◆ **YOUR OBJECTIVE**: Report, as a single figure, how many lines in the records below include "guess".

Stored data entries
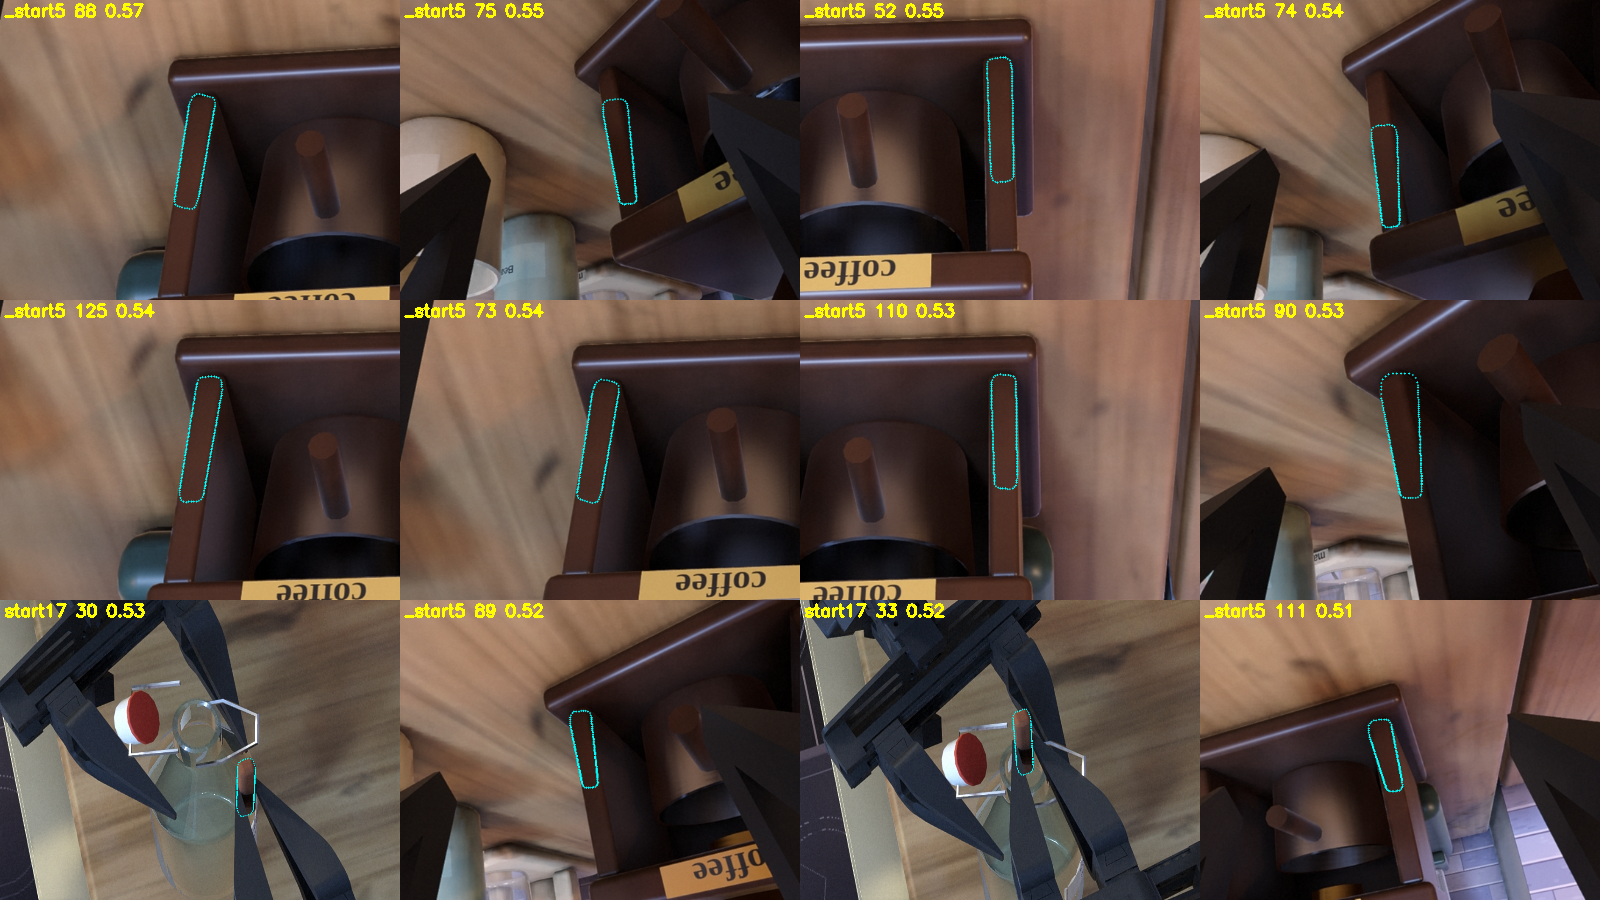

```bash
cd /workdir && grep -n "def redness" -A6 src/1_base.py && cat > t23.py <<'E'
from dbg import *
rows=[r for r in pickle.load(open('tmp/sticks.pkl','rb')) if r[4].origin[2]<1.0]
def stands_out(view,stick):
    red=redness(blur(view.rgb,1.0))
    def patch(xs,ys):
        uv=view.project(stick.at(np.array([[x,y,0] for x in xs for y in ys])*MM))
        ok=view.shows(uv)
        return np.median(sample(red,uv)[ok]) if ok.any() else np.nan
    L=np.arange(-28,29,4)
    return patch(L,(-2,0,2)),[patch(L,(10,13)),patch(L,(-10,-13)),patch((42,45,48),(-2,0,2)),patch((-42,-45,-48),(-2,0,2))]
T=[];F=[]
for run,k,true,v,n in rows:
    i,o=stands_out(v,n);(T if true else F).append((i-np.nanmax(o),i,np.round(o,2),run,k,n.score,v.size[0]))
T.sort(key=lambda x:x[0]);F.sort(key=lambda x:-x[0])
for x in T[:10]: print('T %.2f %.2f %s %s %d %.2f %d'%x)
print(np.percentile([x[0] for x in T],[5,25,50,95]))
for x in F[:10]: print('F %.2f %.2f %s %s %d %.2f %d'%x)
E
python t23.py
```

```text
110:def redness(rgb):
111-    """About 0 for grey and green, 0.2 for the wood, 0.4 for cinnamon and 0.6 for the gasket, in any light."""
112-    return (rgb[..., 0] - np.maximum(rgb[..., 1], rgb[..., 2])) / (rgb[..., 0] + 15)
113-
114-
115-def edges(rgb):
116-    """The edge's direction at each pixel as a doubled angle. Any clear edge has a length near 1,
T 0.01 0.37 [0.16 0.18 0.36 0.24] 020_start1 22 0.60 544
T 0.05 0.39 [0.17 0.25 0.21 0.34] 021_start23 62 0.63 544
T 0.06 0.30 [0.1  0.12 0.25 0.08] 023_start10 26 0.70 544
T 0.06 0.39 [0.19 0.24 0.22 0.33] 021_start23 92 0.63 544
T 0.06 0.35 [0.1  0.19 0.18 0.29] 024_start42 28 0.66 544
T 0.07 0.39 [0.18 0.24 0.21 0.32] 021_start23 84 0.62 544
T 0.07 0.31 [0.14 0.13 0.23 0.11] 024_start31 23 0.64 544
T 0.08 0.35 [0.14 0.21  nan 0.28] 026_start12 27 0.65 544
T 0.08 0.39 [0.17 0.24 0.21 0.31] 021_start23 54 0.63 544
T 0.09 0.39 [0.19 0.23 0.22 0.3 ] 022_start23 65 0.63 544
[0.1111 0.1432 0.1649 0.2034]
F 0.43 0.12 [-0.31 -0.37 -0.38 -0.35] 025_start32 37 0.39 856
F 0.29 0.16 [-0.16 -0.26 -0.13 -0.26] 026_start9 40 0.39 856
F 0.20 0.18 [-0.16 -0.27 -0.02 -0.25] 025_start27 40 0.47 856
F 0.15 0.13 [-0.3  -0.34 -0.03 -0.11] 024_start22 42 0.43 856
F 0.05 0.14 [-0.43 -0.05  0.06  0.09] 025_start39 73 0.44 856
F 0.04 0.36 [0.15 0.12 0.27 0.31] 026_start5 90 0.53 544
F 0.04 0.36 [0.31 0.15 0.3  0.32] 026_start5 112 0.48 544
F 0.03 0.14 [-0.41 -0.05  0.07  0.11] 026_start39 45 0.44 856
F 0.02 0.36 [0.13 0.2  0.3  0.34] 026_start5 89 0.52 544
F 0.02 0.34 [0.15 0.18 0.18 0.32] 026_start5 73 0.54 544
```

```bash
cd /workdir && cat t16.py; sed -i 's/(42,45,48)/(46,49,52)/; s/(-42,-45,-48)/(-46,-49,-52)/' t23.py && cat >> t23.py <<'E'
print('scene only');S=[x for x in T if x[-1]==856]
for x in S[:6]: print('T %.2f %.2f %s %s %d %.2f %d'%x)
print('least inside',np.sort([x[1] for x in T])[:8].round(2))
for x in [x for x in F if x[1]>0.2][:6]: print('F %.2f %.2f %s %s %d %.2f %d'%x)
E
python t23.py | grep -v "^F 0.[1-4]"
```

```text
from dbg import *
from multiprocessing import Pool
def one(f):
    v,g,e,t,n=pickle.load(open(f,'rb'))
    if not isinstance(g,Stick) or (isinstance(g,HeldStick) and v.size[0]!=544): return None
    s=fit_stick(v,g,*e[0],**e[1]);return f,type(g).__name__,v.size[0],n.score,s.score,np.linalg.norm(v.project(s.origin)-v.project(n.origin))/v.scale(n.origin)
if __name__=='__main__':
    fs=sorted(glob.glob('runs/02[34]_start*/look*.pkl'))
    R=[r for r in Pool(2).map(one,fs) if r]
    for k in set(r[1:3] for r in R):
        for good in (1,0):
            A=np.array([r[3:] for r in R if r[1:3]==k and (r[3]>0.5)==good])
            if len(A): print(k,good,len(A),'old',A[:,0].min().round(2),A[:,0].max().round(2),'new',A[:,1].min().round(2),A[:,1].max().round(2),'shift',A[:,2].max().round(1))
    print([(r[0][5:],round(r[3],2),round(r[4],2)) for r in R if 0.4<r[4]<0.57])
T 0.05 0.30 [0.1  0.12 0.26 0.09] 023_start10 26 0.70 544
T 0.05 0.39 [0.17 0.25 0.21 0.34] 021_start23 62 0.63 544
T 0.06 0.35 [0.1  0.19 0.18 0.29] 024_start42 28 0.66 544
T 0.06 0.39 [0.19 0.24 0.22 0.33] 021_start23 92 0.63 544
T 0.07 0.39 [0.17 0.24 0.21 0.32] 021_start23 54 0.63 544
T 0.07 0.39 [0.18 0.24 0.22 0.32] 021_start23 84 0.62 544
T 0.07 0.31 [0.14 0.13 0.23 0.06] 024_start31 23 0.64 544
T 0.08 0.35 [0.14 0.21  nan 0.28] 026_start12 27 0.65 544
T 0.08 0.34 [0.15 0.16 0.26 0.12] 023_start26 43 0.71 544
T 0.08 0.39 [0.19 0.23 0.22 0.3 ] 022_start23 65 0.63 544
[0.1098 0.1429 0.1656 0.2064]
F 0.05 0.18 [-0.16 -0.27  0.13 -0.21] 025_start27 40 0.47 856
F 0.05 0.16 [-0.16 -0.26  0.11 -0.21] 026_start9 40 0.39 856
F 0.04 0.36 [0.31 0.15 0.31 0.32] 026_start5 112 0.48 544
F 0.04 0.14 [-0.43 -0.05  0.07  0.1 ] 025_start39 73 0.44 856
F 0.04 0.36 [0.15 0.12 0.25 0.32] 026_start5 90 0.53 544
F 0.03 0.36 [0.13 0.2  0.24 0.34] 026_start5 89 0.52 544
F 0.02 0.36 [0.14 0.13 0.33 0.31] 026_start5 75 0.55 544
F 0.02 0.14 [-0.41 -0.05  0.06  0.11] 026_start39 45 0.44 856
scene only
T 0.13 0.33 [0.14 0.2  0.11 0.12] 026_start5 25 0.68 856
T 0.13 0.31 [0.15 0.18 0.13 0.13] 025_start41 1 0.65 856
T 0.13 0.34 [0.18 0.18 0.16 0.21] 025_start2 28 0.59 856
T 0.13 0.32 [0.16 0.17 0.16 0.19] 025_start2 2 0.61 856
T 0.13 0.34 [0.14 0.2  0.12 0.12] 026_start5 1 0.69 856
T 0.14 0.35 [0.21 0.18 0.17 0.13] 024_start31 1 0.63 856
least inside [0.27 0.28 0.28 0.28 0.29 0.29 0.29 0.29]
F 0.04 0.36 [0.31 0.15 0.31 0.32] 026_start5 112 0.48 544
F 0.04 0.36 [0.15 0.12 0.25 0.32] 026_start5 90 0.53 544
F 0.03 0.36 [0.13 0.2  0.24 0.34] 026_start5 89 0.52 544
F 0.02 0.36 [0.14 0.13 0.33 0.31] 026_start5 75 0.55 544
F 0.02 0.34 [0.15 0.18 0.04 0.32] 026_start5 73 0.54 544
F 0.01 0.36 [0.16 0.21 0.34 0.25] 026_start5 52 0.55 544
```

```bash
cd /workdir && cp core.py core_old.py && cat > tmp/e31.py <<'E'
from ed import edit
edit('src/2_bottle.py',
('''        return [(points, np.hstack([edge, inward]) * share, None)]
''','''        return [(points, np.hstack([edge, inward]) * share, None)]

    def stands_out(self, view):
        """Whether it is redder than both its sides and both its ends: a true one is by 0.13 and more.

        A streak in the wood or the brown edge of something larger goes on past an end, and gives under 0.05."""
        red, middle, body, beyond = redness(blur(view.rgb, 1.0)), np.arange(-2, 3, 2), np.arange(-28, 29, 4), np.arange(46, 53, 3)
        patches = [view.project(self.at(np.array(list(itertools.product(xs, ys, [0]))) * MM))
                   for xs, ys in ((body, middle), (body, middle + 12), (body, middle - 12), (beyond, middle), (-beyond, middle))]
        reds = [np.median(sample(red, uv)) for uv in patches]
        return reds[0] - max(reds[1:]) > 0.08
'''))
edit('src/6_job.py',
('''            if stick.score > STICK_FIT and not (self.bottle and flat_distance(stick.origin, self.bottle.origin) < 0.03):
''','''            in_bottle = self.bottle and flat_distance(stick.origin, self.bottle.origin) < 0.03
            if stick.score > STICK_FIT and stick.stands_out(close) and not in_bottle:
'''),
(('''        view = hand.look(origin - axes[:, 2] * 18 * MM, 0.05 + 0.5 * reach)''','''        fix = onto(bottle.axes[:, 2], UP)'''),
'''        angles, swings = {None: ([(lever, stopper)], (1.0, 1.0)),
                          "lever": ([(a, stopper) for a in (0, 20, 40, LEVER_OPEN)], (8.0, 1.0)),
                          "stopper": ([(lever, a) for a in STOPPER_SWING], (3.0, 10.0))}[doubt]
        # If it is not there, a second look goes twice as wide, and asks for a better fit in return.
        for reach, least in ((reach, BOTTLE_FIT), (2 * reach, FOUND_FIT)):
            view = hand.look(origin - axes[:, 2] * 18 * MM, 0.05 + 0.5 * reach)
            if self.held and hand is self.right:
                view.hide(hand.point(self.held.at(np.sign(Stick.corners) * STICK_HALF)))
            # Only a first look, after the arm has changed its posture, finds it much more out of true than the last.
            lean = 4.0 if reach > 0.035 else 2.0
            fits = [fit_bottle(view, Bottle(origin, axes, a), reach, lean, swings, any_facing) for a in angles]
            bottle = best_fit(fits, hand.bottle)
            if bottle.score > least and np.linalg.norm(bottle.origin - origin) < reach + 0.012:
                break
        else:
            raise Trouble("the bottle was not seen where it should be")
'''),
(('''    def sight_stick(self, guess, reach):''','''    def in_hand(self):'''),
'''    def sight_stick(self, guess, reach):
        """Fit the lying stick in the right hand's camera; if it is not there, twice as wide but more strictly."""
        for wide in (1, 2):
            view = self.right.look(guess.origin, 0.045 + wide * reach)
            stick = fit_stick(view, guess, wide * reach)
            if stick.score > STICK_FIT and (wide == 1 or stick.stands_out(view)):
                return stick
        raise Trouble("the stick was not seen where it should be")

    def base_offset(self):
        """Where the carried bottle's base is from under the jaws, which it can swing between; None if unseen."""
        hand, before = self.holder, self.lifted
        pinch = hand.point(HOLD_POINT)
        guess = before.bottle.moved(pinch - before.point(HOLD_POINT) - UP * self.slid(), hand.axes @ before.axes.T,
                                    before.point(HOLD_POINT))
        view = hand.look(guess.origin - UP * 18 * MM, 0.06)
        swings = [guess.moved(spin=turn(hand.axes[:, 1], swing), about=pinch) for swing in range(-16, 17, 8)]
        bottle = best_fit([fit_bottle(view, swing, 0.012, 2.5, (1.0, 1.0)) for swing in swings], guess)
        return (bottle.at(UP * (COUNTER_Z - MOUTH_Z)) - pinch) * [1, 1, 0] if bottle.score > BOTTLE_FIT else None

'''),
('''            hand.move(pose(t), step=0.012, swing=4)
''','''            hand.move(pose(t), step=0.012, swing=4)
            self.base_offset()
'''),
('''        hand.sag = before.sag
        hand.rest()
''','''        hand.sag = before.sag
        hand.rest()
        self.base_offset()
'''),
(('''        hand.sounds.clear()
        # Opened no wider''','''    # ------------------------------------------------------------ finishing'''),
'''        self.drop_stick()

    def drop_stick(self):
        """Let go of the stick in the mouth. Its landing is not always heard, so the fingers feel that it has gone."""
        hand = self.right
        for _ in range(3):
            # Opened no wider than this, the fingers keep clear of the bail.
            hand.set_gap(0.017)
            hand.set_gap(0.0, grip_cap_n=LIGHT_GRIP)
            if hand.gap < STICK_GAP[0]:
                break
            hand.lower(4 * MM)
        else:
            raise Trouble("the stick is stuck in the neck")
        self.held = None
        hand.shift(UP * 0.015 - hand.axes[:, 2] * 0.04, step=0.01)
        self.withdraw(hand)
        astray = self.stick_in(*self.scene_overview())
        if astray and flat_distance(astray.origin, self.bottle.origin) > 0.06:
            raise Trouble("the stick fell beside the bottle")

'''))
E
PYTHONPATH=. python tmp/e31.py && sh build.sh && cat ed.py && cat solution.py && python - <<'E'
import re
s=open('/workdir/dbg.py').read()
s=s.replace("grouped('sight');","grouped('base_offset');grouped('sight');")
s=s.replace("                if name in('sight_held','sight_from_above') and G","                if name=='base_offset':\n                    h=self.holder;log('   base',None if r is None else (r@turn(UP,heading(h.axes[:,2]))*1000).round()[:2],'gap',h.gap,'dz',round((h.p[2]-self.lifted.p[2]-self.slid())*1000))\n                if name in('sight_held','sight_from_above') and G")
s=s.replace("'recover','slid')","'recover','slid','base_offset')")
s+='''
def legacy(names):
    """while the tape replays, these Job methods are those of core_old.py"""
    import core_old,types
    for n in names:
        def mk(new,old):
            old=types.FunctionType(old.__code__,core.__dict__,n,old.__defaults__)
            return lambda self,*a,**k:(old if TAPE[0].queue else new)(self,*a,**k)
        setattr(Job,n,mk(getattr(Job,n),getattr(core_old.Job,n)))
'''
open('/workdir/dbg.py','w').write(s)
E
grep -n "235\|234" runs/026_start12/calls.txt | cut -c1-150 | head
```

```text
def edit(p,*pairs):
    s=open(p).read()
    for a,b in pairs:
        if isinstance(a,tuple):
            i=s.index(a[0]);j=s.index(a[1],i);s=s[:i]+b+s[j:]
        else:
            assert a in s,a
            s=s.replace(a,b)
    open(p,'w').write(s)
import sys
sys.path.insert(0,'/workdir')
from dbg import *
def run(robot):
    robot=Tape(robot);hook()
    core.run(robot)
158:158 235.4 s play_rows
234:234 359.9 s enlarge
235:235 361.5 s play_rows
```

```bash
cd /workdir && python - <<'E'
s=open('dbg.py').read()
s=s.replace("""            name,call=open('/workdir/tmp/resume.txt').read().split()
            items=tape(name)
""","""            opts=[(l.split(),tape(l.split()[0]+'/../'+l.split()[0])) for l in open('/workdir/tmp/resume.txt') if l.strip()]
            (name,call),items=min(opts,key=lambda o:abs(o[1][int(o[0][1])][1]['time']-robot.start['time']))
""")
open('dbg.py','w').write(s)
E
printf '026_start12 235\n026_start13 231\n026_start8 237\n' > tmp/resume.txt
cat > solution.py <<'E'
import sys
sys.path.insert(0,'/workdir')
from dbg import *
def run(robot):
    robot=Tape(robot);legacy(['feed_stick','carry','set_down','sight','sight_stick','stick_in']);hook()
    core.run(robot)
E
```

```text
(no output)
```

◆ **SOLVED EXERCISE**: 8